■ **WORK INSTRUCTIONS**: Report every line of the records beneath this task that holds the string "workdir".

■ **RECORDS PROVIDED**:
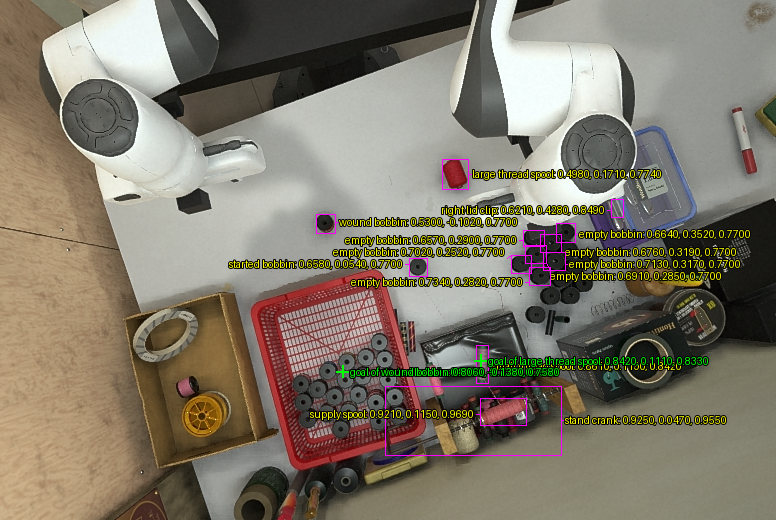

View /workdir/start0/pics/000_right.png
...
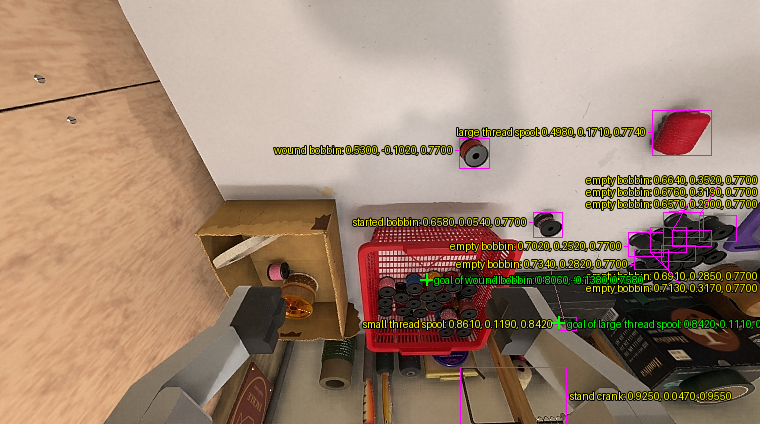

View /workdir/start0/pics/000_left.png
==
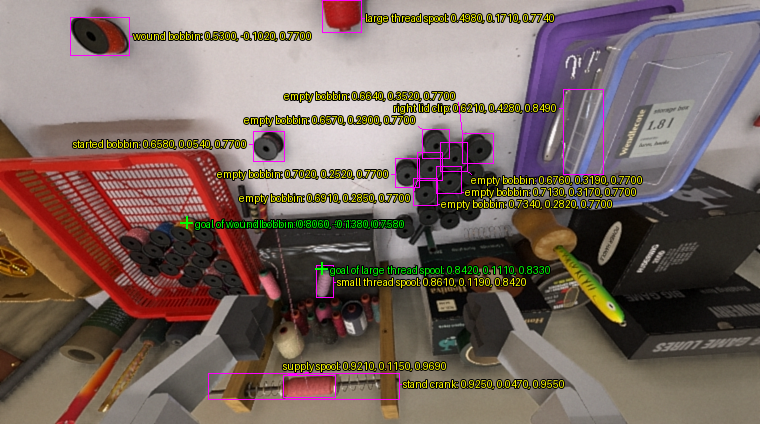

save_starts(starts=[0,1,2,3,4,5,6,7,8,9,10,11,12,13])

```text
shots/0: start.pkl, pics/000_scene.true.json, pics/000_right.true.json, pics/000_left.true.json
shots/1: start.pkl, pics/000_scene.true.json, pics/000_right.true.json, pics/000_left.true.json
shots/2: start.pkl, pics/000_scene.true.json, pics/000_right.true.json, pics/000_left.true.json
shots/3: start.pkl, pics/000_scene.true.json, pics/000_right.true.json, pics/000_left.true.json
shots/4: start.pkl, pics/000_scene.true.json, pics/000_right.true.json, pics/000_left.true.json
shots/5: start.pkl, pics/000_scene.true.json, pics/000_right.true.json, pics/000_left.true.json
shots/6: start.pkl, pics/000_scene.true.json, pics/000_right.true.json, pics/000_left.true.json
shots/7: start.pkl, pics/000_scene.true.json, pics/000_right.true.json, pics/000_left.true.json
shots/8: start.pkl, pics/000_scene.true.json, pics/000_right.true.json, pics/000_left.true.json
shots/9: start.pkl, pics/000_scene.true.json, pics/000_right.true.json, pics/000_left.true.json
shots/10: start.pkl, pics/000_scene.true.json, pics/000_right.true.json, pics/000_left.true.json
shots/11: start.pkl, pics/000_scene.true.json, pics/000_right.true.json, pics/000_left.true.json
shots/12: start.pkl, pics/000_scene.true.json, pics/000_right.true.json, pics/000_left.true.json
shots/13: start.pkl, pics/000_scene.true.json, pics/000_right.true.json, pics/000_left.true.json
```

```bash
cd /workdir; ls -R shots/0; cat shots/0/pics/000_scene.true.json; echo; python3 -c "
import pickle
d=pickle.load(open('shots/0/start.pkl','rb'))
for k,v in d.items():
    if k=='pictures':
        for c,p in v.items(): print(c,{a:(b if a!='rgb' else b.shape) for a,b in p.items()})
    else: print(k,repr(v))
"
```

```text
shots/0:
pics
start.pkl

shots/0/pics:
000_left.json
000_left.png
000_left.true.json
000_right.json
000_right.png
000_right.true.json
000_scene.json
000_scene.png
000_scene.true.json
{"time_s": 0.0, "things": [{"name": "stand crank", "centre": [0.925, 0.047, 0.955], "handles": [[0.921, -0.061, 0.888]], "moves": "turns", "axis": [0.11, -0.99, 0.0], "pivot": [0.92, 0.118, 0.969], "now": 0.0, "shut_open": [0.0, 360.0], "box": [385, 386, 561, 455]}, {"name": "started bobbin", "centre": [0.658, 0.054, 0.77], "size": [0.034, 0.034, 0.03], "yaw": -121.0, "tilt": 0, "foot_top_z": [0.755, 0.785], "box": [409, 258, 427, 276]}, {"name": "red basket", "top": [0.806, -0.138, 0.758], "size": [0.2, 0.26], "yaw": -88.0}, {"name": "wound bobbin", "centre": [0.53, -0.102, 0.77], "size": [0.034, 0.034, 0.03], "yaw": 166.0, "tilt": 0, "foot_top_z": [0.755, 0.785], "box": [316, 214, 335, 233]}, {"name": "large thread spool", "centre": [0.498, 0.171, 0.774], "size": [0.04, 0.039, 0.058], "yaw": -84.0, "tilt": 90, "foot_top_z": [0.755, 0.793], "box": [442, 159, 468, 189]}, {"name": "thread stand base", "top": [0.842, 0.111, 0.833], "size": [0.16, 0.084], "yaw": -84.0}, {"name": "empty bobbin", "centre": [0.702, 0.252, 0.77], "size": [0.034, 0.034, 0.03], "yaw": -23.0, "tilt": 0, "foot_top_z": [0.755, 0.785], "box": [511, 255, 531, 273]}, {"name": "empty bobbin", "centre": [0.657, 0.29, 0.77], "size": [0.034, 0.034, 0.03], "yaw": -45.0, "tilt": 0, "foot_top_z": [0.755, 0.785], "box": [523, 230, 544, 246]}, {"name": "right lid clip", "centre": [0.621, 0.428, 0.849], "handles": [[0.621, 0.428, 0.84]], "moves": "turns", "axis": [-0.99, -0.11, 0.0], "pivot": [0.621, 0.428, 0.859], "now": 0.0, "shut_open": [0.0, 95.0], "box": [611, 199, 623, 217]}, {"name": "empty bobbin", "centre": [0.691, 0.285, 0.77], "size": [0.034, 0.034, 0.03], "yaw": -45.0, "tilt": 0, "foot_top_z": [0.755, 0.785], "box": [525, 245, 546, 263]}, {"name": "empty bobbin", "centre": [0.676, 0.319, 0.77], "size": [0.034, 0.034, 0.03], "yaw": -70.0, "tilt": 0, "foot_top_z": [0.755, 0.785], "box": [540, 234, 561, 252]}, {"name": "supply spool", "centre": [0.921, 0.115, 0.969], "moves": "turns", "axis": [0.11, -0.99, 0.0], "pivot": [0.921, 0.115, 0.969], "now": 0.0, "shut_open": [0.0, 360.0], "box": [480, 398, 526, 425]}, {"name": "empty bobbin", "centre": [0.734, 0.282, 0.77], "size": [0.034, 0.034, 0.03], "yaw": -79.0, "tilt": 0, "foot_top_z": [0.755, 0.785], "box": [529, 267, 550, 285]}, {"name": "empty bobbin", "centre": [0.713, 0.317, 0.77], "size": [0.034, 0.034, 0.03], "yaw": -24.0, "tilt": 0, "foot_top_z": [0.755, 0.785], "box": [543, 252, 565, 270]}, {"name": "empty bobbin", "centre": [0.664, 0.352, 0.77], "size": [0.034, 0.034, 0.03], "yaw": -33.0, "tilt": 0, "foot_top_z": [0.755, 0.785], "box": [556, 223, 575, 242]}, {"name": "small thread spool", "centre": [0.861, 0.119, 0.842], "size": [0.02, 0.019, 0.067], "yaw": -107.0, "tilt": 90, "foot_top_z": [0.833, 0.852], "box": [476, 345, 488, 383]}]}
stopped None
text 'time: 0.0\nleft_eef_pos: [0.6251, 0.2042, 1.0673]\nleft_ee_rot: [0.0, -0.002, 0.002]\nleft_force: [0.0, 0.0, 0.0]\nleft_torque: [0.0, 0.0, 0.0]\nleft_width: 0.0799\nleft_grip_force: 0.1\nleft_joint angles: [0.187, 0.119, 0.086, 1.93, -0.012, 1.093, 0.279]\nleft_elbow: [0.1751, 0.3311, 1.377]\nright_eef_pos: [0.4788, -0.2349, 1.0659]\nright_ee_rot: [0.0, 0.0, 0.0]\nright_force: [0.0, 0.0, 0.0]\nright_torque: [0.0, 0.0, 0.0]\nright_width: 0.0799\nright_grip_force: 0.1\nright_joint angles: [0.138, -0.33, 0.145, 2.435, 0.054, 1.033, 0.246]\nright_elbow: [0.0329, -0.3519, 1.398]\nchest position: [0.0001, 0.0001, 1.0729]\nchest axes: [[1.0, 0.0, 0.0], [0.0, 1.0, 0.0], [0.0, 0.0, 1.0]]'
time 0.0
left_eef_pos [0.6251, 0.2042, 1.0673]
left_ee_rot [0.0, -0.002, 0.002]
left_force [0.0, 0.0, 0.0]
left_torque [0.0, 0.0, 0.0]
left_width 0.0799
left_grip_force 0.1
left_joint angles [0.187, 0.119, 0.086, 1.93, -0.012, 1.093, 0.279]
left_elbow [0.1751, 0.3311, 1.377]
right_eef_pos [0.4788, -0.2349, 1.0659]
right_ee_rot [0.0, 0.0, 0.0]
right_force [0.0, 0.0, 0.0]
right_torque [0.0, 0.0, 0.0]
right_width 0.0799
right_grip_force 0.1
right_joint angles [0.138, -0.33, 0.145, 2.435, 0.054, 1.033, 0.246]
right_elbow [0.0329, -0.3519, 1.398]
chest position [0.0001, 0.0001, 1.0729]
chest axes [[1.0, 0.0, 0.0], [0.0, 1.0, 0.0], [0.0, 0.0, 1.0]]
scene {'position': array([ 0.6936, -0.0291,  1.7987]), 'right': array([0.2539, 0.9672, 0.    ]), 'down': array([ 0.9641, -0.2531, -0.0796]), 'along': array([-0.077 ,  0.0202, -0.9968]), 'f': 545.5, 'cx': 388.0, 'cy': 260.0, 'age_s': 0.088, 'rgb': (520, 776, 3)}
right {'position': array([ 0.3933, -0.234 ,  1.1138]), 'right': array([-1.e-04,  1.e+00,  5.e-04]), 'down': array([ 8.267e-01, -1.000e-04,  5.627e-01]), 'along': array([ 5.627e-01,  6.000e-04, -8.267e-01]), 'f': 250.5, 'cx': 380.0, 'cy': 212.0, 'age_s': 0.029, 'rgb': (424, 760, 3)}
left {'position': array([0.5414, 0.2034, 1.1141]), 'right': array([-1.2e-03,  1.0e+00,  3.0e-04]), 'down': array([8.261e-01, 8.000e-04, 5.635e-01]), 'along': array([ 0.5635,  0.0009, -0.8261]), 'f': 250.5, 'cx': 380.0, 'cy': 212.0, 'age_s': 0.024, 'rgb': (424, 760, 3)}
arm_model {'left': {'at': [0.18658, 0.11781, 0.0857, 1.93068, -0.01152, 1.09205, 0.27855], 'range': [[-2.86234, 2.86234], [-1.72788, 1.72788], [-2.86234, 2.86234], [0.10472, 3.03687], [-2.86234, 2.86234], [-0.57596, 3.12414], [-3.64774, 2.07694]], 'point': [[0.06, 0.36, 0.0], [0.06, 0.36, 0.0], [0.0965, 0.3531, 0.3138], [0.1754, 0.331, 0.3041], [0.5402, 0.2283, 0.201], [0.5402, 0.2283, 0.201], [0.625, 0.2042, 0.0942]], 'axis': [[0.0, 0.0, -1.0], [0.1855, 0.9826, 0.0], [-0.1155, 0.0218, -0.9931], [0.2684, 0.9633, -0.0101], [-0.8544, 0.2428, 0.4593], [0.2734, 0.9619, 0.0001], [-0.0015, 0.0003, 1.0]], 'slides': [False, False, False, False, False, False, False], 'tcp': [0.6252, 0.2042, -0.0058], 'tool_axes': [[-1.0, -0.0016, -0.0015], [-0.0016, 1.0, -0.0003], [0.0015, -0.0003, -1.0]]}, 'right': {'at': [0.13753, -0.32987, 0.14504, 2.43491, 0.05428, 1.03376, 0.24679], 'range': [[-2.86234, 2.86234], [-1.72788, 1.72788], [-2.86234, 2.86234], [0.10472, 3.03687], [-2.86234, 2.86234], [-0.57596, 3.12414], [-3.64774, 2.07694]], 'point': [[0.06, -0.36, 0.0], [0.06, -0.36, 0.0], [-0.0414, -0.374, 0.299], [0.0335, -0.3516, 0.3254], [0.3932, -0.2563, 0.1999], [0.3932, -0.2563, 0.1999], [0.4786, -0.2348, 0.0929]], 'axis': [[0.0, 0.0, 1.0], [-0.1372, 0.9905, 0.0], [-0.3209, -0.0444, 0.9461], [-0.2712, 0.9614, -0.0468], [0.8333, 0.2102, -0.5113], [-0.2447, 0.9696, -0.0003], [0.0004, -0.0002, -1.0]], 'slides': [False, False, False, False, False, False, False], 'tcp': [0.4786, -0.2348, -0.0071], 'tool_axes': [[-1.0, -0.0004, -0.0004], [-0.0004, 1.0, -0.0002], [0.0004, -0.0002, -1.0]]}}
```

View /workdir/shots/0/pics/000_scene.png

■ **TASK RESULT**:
View /workdir/start0/pics/000_right.png
View /workdir/start0/pics/000_left.png
cd /workdir; ls -R shots/0; cat shots/0/pics/000_scene.true.json; echo; python3 -c "
View /workdir/shots/0/pics/000_scene.png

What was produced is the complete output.